Member of the House of the People
- In office Unknown–2011
- Constituency: Takhar Province

Police Chief of Takhar
- In office 2004–Unknown

Police Chief of Kunduz
- In office 2006–Unknown

Personal details
- Died: December 25, 2011 Taloqan, Takhar Province, Afghanistan
- Party: Jamiat-e-Islami
- Profession: Politician, Military Commander
- Known for: Political leadership, opposition to Taliban, death in 2011 suicide bombing

Military service
- Allegiance: Northern Alliance
- Rank: Commander
- Allegiance: Northern Alliance
- Conflicts: Afghan Civil War

= Alhaj Mutalib Baig =

Afghan politician

Alhaj Mutalib Baig (died 25 December 2011) was an Afghan politician.

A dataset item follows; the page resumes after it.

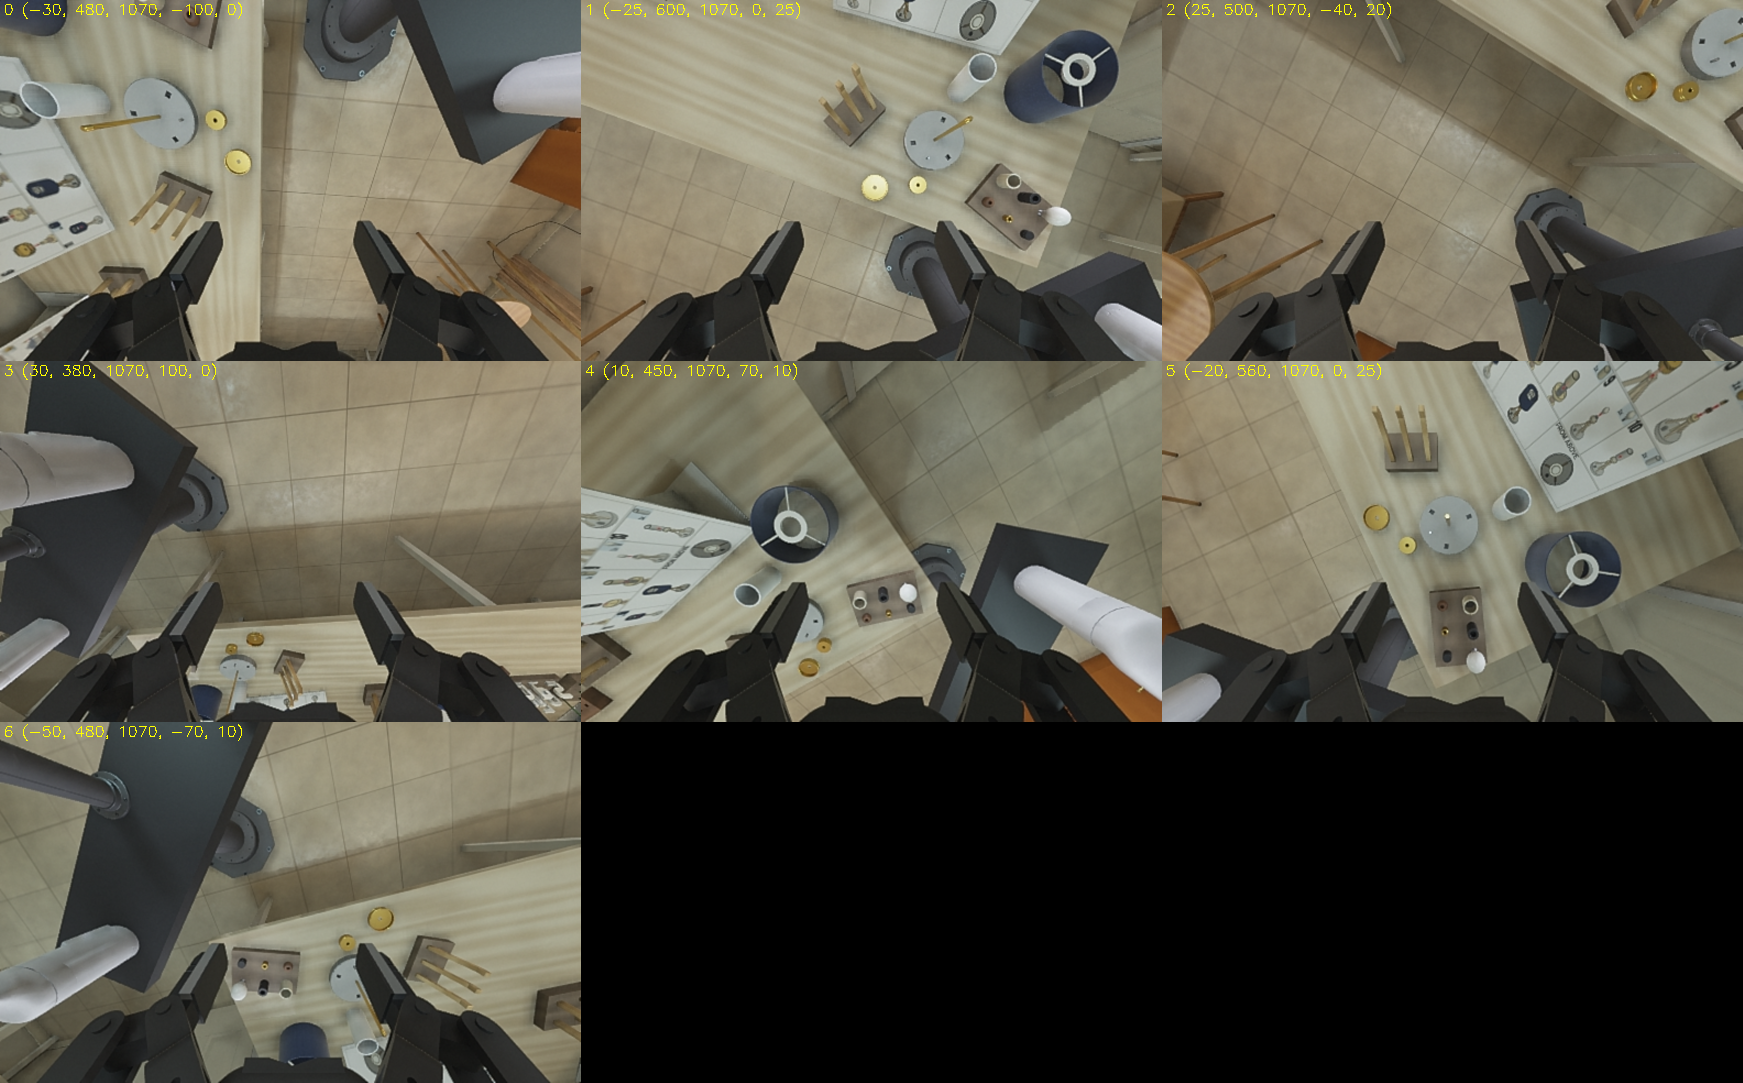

A former commander of the Northern Alliance, and member of the Jamiat-e-Islami party, he represented Takhar Province in the House of the People. Baig was an ethnic Uzbek, and a former commander of the Jamiat-e-Islami party. The party was part of the Northern Alliance, an Afghan faction that opposed the Taliban. Baig was the former police chief in Takhar in 2004 and Kunduz in 2006.

Baig was one of 19 people killed in a suicide bombing in Taloqan in December 2011. The attack occurred as people gathered in Taloqan for the funeral of a government official, and was reported to have been carried out by a member of the Islamic Movement of Uzbekistan. Abdul Jabar Taqwa, the Governor of Takhar, had also been invited to the funeral, but did not attend. He later claimed that the target of the bombing was himself or Baig.

Baig had been accused by the local populace of illegal land grabs in Taloqan, as well as involvement in drug-trafficking in Takhar.